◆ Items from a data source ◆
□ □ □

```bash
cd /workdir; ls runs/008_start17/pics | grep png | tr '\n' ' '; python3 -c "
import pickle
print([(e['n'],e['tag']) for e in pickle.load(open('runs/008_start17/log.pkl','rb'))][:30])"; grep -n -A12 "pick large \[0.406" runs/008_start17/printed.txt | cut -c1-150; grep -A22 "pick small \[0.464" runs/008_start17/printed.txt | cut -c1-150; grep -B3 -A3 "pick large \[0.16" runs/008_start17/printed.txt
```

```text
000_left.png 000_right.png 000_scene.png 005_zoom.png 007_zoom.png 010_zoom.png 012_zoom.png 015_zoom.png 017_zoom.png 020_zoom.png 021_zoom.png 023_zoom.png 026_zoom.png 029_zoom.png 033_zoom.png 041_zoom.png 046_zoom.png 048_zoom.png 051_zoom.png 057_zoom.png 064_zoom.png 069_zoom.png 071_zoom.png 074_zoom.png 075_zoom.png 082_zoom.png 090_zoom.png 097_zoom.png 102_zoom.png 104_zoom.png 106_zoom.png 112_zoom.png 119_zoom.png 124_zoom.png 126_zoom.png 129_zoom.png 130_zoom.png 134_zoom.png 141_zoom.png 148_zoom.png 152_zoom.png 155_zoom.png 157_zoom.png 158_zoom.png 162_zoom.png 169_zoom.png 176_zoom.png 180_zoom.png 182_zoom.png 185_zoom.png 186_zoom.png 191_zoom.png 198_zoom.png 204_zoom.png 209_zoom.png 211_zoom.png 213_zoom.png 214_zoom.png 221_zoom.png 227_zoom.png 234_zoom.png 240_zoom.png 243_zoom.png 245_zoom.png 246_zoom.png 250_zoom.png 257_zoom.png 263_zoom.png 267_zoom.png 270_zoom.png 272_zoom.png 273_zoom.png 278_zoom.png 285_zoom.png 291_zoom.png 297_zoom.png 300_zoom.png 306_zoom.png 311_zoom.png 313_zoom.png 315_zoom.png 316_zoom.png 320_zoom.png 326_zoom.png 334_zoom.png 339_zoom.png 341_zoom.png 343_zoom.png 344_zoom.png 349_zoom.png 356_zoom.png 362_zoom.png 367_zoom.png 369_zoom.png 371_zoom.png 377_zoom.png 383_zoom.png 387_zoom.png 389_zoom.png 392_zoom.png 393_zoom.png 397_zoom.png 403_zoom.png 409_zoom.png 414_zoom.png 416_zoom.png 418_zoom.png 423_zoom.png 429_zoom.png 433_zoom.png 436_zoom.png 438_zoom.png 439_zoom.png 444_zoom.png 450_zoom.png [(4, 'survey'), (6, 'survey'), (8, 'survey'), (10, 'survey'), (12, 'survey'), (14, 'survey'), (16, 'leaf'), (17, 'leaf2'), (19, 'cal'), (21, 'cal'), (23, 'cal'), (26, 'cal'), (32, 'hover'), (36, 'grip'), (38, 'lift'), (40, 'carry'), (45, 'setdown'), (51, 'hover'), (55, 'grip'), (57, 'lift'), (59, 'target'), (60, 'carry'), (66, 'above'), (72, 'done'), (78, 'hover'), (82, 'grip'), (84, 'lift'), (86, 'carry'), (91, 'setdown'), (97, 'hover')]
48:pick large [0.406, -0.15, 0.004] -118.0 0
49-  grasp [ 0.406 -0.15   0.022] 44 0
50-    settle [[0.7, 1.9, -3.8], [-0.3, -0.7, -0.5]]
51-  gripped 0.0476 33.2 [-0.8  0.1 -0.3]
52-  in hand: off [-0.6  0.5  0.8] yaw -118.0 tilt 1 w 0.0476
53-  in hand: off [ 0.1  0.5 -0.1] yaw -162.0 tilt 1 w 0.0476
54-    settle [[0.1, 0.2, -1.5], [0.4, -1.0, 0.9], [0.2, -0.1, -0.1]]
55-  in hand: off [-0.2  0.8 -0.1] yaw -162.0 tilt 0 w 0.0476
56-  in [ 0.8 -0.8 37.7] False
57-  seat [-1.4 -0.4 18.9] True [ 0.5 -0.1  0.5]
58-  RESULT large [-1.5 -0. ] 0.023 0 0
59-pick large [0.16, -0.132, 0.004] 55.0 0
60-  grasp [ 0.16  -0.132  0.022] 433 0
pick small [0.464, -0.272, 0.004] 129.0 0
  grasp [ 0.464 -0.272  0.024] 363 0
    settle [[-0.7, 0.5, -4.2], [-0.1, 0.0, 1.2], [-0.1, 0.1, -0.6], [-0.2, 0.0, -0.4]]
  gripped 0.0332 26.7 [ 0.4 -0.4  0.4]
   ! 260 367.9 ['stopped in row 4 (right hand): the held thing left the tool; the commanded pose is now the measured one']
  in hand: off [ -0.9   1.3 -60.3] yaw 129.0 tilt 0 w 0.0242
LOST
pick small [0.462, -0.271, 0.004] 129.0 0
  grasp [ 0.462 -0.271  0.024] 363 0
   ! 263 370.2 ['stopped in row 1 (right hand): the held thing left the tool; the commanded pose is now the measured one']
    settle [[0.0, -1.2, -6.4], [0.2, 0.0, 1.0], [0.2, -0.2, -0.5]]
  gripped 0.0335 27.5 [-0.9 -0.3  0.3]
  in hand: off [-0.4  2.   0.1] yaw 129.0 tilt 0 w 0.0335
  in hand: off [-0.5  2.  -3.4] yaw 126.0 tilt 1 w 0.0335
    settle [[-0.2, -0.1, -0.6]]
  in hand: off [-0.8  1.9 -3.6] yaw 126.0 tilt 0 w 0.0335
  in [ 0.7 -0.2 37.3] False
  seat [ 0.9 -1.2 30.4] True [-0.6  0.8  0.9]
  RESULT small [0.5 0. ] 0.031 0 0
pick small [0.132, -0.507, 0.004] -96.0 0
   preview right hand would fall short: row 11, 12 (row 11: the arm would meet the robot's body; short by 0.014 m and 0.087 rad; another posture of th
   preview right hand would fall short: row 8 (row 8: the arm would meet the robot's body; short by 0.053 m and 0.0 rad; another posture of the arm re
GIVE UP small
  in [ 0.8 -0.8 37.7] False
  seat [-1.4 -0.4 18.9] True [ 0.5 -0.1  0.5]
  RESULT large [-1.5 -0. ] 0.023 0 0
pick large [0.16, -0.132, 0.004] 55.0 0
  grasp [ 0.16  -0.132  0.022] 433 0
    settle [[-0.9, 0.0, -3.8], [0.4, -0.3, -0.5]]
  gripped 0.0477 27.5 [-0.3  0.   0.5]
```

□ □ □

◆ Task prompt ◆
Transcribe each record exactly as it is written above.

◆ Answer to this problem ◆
```bash
cd /workdir; ls runs/008_start17/pics | grep png | tr '\n' ' '; python3 -c "
import pickle
print([(e['n'],e['tag']) for e in pickle.load(open('runs/008_start17/log.pkl','rb'))][:30])"; grep -n -A12 "pick large \[0.406" runs/008_start17/printed.txt | cut -c1-150; grep -A22 "pick small \[0.464" runs/008_start17/printed.txt | cut -c1-150; grep -B3 -A3 "pick large \[0.16" runs/008_start17/printed.txt
```

```text
000_left.png 000_right.png 000_scene.png 005_zoom.png 007_zoom.png 010_zoom.png 012_zoom.png 015_zoom.png 017_zoom.png 020_zoom.png 021_zoom.png 023_zoom.png 026_zoom.png 029_zoom.png 033_zoom.png 041_zoom.png 046_zoom.png 048_zoom.png 051_zoom.png 057_zoom.png 064_zoom.png 069_zoom.png 071_zoom.png 074_zoom.png 075_zoom.png 082_zoom.png 090_zoom.png 097_zoom.png 102_zoom.png 104_zoom.png 106_zoom.png 112_zoom.png 119_zoom.png 124_zoom.png 126_zoom.png 129_zoom.png 130_zoom.png 134_zoom.png 141_zoom.png 148_zoom.png 152_zoom.png 155_zoom.png 157_zoom.png 158_zoom.png 162_zoom.png 169_zoom.png 176_zoom.png 180_zoom.png 182_zoom.png 185_zoom.png 186_zoom.png 191_zoom.png 198_zoom.png 204_zoom.png 209_zoom.png 211_zoom.png 213_zoom.png 214_zoom.png 221_zoom.png 227_zoom.png 234_zoom.png 240_zoom.png 243_zoom.png 245_zoom.png 246_zoom.png 250_zoom.png 257_zoom.png 263_zoom.png 267_zoom.png 270_zoom.png 272_zoom.png 273_zoom.png 278_zoom.png 285_zoom.png 291_zoom.png 297_zoom.png 300_zoom.png 306_zoom.png 311_zoom.png 313_zoom.png 315_zoom.png 316_zoom.png 320_zoom.png 326_zoom.png 334_zoom.png 339_zoom.png 341_zoom.png 343_zoom.png 344_zoom.png 349_zoom.png 356_zoom.png 362_zoom.png 367_zoom.png 369_zoom.png 371_zoom.png 377_zoom.png 383_zoom.png 387_zoom.png 389_zoom.png 392_zoom.png 393_zoom.png 397_zoom.png 403_zoom.png 409_zoom.png 414_zoom.png 416_zoom.png 418_zoom.png 423_zoom.png 429_zoom.png 433_zoom.png 436_zoom.png 438_zoom.png 439_zoom.png 444_zoom.png 450_zoom.png [(4, 'survey'), (6, 'survey'), (8, 'survey'), (10, 'survey'), (12, 'survey'), (14, 'survey'), (16, 'leaf'), (17, 'leaf2'), (19, 'cal'), (21, 'cal'), (23, 'cal'), (26, 'cal'), (32, 'hover'), (36, 'grip'), (38, 'lift'), (40, 'carry'), (45, 'setdown'), (51, 'hover'), (55, 'grip'), (57, 'lift'), (59, 'target'), (60, 'carry'), (66, 'above'), (72, 'done'), (78, 'hover'), (82, 'grip'), (84, 'lift'), (86, 'carry'), (91, 'setdown'), (97, 'hover')]
48:pick large [0.406, -0.15, 0.004] -118.0 0
49-  grasp [ 0.406 -0.15   0.022] 44 0
50-    settle [[0.7, 1.9, -3.8], [-0.3, -0.7, -0.5]]
51-  gripped 0.0476 33.2 [-0.8  0.1 -0.3]
52-  in hand: off [-0.6  0.5  0.8] yaw -118.0 tilt 1 w 0.0476
53-  in hand: off [ 0.1  0.5 -0.1] yaw -162.0 tilt 1 w 0.0476
54-    settle [[0.1, 0.2, -1.5], [0.4, -1.0, 0.9], [0.2, -0.1, -0.1]]
55-  in hand: off [-0.2  0.8 -0.1] yaw -162.0 tilt 0 w 0.0476
56-  in [ 0.8 -0.8 37.7] False
57-  seat [-1.4 -0.4 18.9] True [ 0.5 -0.1  0.5]
58-  RESULT large [-1.5 -0. ] 0.023 0 0
59-pick large [0.16, -0.132, 0.004] 55.0 0
60-  grasp [ 0.16  -0.132  0.022] 433 0
pick small [0.464, -0.272, 0.004] 129.0 0
  grasp [ 0.464 -0.272  0.024] 363 0
    settle [[-0.7, 0.5, -4.2], [-0.1, 0.0, 1.2], [-0.1, 0.1, -0.6], [-0.2, 0.0, -0.4]]
  gripped 0.0332 26.7 [ 0.4 -0.4  0.4]
   ! 260 367.9 ['stopped in row 4 (right hand): the held thing left the tool; the commanded pose is now the measured one']
  in hand: off [ -0.9   1.3 -60.3] yaw 129.0 tilt 0 w 0.0242
LOST
pick small [0.462, -0.271, 0.004] 129.0 0
  grasp [ 0.462 -0.271  0.024] 363 0
   ! 263 370.2 ['stopped in row 1 (right hand): the held thing left the tool; the commanded pose is now the measured one']
    settle [[0.0, -1.2, -6.4], [0.2, 0.0, 1.0], [0.2, -0.2, -0.5]]
  gripped 0.0335 27.5 [-0.9 -0.3  0.3]
  in hand: off [-0.4  2.   0.1] yaw 129.0 tilt 0 w 0.0335
  in hand: off [-0.5  2.  -3.4] yaw 126.0 tilt 1 w 0.0335
    settle [[-0.2, -0.1, -0.6]]
  in hand: off [-0.8  1.9 -3.6] yaw 126.0 tilt 0 w 0.0335
  in [ 0.7 -0.2 37.3] False
  seat [ 0.9 -1.2 30.4] True [-0.6  0.8  0.9]
  RESULT small [0.5 0. ] 0.031 0 0
pick small [0.132, -0.507, 0.004] -96.0 0
   preview right hand would fall short: row 11, 12 (row 11: the arm would meet the robot's body; short by 0.014 m and 0.087 rad; another posture of th
   preview right hand would fall short: row 8 (row 8: the arm would meet the robot's body; short by 0.053 m and 0.0 rad; another posture of the arm re
GIVE UP small
  in [ 0.8 -0.8 37.7] False
  seat [-1.4 -0.4 18.9] True [ 0.5 -0.1  0.5]
  RESULT large [-1.5 -0. ] 0.023 0 0
pick large [0.16, -0.132, 0.004] 55.0 0
  grasp [ 0.16  -0.132  0.022] 433 0
    settle [[-0.9, 0.0, -3.8], [0.4, -0.3, -0.5]]
  gripped 0.0477 27.5 [-0.3  0.   0.5]
```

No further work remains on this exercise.